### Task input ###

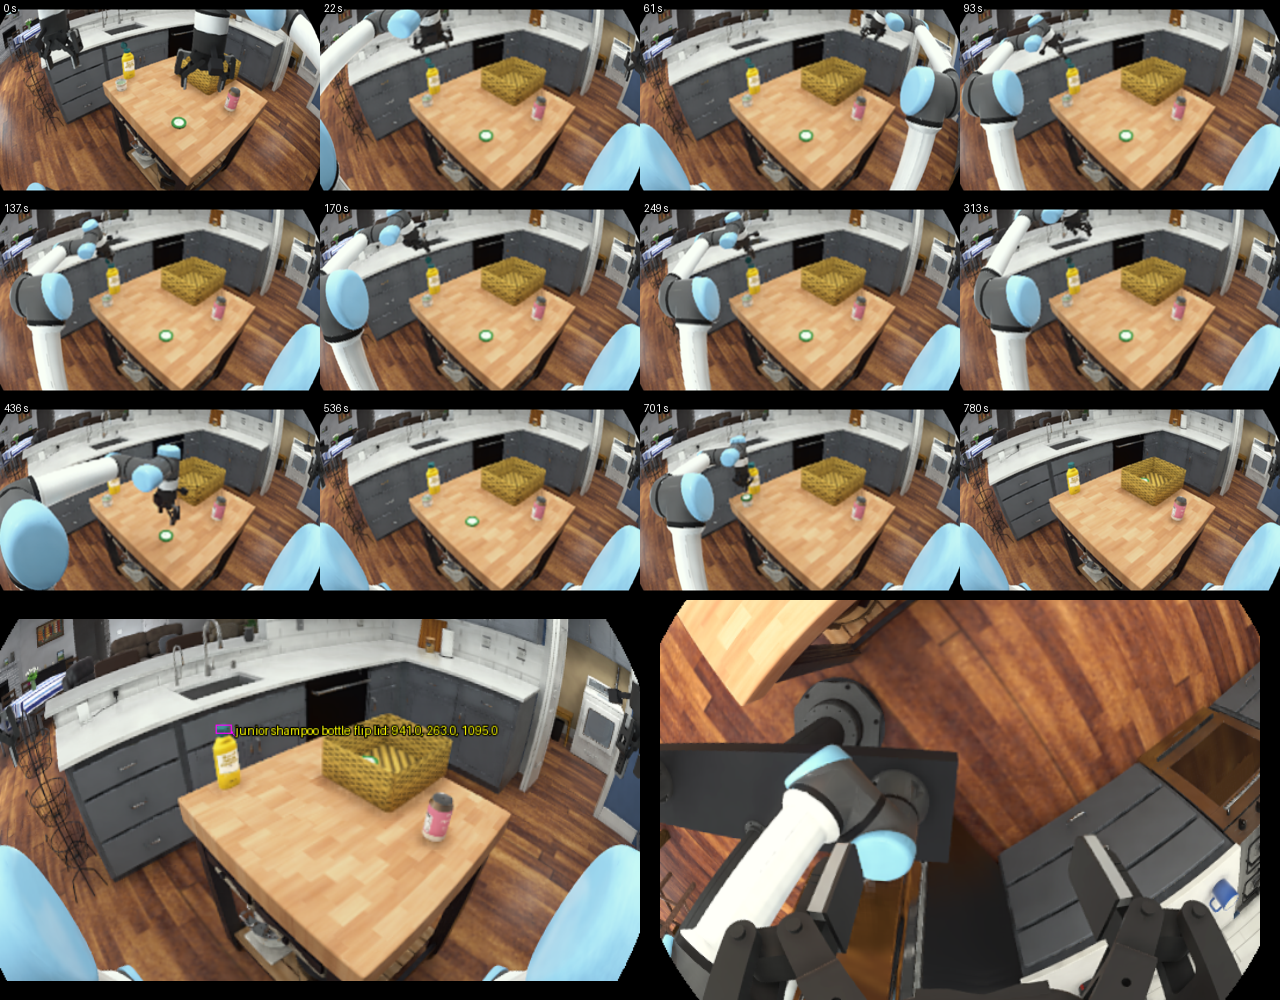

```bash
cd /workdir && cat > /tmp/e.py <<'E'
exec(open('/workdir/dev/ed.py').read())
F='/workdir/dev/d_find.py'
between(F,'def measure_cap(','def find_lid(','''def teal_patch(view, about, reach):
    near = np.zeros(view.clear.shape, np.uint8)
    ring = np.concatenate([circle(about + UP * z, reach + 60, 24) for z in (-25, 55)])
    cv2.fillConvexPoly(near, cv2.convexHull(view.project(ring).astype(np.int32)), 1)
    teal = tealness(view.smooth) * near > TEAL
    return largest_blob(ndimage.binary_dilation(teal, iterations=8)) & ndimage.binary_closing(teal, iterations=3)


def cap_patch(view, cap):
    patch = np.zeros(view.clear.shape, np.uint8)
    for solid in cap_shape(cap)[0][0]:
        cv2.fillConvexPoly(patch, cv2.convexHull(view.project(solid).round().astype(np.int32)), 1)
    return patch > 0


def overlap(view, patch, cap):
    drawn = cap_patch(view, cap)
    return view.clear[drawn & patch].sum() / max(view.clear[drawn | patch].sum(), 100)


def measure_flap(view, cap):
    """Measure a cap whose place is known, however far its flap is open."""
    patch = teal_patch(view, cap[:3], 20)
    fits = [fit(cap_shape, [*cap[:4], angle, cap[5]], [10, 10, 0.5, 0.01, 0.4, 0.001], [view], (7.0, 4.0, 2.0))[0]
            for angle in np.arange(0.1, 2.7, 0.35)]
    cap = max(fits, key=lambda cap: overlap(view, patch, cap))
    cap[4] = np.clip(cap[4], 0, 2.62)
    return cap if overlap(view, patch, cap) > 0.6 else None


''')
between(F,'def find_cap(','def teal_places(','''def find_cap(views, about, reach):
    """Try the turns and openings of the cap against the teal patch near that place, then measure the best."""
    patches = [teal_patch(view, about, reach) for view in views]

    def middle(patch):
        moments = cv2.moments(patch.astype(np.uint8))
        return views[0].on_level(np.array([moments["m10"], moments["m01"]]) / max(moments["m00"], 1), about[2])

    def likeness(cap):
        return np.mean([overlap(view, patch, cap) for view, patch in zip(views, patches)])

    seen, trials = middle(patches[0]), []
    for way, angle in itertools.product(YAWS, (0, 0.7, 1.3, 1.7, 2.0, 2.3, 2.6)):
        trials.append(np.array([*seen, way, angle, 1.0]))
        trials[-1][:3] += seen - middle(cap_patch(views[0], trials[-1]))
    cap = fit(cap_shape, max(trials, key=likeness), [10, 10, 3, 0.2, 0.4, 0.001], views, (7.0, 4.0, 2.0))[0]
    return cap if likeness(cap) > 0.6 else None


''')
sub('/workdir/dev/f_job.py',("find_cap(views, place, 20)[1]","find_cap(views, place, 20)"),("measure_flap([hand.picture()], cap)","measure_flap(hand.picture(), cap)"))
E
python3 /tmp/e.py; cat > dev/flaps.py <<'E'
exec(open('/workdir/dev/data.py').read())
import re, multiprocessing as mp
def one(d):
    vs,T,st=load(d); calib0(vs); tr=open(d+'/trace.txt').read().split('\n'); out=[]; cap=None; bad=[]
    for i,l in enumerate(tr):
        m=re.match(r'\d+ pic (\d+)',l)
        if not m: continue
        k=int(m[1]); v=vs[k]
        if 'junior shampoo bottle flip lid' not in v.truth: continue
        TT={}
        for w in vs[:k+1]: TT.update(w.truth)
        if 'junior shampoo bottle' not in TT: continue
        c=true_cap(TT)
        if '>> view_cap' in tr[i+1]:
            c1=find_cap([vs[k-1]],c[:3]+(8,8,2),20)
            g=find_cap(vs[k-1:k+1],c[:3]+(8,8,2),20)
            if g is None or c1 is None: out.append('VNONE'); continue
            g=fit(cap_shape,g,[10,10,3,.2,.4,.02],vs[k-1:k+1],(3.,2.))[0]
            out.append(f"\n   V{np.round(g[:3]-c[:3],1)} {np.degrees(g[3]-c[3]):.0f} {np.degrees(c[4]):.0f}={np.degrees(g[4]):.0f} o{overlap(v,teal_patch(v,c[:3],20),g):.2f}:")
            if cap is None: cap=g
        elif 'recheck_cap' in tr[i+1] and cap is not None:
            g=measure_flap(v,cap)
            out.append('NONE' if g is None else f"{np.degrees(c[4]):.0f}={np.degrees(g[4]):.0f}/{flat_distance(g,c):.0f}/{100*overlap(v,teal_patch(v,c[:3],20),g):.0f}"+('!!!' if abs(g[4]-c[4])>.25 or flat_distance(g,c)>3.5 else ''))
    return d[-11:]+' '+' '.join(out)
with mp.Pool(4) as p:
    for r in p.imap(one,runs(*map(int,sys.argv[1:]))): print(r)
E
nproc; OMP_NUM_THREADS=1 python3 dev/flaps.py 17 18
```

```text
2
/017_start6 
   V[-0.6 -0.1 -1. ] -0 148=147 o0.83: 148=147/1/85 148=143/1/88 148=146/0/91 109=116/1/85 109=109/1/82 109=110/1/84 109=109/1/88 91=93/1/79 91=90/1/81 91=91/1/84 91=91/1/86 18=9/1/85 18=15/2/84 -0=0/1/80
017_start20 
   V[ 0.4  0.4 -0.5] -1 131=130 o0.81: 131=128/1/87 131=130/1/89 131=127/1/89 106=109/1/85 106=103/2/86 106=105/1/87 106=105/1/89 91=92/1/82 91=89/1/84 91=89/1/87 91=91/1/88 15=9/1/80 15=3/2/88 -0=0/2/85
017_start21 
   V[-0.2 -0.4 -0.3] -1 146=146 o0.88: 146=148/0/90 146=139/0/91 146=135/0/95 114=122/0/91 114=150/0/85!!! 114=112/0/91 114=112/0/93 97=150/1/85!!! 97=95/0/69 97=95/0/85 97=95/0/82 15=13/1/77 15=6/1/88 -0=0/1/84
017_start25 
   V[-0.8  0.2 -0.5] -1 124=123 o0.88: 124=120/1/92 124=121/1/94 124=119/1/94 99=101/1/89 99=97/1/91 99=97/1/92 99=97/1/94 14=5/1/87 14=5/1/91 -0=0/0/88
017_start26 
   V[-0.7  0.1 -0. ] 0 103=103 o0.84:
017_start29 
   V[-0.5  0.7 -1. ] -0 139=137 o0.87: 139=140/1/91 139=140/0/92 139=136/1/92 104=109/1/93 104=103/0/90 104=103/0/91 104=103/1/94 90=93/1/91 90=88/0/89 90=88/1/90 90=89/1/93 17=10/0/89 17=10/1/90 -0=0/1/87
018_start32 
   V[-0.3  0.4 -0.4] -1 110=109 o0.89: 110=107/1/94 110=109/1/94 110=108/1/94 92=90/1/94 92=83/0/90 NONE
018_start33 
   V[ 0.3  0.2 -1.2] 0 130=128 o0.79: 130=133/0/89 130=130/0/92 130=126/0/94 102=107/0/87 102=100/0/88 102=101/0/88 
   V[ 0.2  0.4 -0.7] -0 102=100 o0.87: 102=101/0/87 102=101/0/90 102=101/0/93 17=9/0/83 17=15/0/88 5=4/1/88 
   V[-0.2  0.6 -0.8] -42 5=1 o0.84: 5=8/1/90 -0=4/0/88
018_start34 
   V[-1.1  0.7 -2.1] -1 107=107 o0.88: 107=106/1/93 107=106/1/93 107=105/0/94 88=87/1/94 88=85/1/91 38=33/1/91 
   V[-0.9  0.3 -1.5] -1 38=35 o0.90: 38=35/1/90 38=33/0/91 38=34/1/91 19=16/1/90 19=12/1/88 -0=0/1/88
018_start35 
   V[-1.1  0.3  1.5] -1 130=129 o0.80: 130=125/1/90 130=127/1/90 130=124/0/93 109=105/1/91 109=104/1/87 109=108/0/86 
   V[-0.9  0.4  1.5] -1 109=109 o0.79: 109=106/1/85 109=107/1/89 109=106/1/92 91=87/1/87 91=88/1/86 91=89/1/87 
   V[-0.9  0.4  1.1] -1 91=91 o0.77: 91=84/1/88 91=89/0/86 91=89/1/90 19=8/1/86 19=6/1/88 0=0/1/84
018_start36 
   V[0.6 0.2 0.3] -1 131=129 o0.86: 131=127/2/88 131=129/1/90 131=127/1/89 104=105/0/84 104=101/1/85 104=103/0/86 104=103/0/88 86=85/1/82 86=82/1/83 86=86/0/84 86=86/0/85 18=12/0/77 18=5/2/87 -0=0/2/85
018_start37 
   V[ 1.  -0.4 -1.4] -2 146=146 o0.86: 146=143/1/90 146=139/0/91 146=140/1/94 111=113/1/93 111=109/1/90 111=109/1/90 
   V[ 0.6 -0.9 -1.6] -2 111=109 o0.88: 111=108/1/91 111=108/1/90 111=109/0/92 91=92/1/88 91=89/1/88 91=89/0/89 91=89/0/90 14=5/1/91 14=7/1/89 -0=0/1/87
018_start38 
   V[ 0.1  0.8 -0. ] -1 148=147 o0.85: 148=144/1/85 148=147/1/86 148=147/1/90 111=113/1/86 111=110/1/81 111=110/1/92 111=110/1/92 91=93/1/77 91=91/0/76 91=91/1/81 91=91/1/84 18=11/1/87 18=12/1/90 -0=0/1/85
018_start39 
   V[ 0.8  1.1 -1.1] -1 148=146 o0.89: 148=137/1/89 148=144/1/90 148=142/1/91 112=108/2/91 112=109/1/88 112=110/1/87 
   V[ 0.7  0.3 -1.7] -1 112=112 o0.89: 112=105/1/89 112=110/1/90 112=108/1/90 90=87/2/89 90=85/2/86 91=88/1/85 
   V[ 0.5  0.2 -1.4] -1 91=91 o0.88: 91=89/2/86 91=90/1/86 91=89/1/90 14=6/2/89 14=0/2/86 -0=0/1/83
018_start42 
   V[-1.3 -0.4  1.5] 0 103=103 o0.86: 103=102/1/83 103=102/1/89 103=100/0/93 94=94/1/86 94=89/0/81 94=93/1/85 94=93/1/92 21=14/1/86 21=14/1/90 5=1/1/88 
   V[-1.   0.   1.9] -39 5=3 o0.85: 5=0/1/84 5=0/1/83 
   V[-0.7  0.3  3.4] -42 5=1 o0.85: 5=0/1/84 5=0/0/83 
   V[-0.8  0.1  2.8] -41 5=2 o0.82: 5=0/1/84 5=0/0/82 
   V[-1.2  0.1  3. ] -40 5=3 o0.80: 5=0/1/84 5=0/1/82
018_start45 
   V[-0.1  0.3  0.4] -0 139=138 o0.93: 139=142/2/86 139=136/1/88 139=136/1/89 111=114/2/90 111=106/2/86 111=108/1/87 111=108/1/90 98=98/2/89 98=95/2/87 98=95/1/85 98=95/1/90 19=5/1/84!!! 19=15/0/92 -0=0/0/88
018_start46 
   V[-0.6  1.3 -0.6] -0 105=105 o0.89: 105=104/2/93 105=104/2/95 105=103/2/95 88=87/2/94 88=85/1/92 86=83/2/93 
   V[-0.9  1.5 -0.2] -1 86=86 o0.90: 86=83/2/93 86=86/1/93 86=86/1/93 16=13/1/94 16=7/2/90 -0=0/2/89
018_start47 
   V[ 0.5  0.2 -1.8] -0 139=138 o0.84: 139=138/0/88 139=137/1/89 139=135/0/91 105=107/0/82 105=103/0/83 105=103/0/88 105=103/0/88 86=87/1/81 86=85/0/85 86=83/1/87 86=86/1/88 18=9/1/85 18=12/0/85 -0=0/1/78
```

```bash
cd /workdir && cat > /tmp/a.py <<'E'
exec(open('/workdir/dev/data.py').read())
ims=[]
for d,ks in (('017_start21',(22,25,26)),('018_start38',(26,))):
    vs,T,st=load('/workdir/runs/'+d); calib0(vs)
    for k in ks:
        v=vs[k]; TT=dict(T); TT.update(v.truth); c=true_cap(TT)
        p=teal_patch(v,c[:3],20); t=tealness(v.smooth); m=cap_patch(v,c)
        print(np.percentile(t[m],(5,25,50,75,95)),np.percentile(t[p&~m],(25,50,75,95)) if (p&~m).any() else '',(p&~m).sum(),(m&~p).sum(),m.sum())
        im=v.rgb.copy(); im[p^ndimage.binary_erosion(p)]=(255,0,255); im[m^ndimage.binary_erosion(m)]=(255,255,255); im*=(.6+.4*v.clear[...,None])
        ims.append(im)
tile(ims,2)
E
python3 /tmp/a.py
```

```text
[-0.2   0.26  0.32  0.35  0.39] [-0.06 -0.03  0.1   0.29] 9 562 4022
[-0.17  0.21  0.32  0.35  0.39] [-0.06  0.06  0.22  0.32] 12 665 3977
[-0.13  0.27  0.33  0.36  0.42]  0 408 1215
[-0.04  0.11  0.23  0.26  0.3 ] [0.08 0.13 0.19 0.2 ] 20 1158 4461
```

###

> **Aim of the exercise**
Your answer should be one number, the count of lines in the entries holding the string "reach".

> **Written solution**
4